Important Takeaways from the American Association of Kidney Patients Annual Patient Meeting

Rachyl Pines Transplant News

By Erica Ho, Research and Education Associate

On September 11, I attended Day 1 of the American Association of Kidney Patients (AAKP) National Patient Meeting. AAKP is the oldest and largest kidney patient organization in the United States and its mission is to improve the lives of kidney patients through education, advocacy, and community engagement. The National Patient Meeting is an annual event where members of the kidney community can access the latest news and research on kidney disease. This year, the presentations and exhibitions focused heavily on the importance of being mindful of the patients’ experience in the development of new technologies and solutions to improve outcomes for kidney disease patients. Some of the talks I attended discussed topics such as the importance of patient engagement in clinical trials, how patients are guiding the future of kidney research, and why plain language is important in kidney and transplant care. At TREC, we share in the value of designing patient education and outreach to be patient-centered. We demonstrate this by ensuring our health education is created using health literacy best practices and through our Living Donation Storytelling Project, where patients themselves talk about their transplant journey and answer common questions people exploring transplant might have.

The first presentation I attended of the day focused on engaging patients in clinical trials. Dr. Shahid Muhammad, an academic researcher from the University of Western England, Bristol who studies kidneys presented on the importance of designing clinical trials to be patient-centered. This means that researchers should be communicating constantly with patients and should be very mindful of what the patients in their study want. He believes that a well-designed study has informed and involved patient participants, peer support groups, and accessible results and reports to keep patients knowledgeable and able to understand the progress being made. Good communication with researchers and feedback from the patients will make the clinical trial stronger and more likely to address the needs of the patients since they are involved in the trial design process.

Another interesting talk I attended was on how patients can guide the future of kidney research.

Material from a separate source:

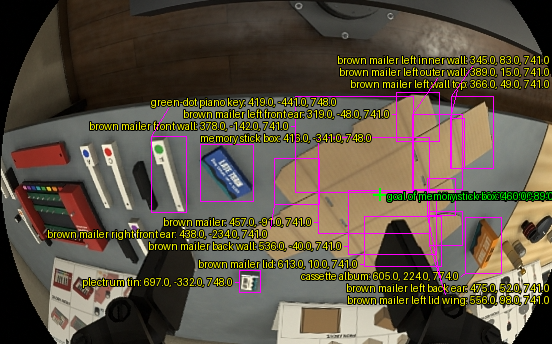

This talk was a compilation of speakers discussing why patients are crucial to the innovation and design of new transplant technologies and solutions. Dr. Prabir Roy-Chaudhury started the presentation with a talk on how patient-centered research can be effective in addressing various barriers to healthcare accessibility, such as medical mistrust, miscommunication, and disparities that affect minorities. Dr. Crystal Gadegbeku described her involvement with a program called NEPTUNE, which is a research consortium comprised of researchers, physicians, and patient advocates working to cure nephrotic syndrome (a chronic disease that causes your body to make too much protein in urine). Dr. Sagar Nigwekar then talked about how patient and caregiver input is important to coming up with solutions to what the patient prioritizes, rather than only focusing on what a doctor may deem important. Finally, Dr. Elisa Gordon wrapped up this segment by talking about how keeping patients actively involved in clinical trials will result in a better trial, which will not only benefit them ,but future patients and the entire research field as well.

Lastly, Dr. Allison Tong from the University of Sydney led a breakout session on plain language. Dr. Tong discussed how to change the vocabulary we use to describe kidney disease to patients to make sure we continuously empower and uplift patients. Researchers and providers alike should consider being mindful of the words we use to discuss kidney disease, and recognize that using phrases like “end stage kidney disease” might cause distress or confusion in new patients. Changing the vocabulary we use can make a huge difference in how patients respond to their treatment and the relationship they have with their care team. Because TREC works frequently on making sure our education materials are written in a way that help patients learn without becoming overwhelmed or discouraged, this breakout session was particularly important and applicable to the work we do at TREC.

The 2020 Patient Meeting was extremely informative and it is inspiring knowing that patient engagement and the patient experience is being acknowledged as an important area of research in the field. Hopefully, in the future, as more research is done to improve patient involvement in research and treatment, this will lead to massive improvements in outcomes for not only kidney patients, but the entire healthcare field.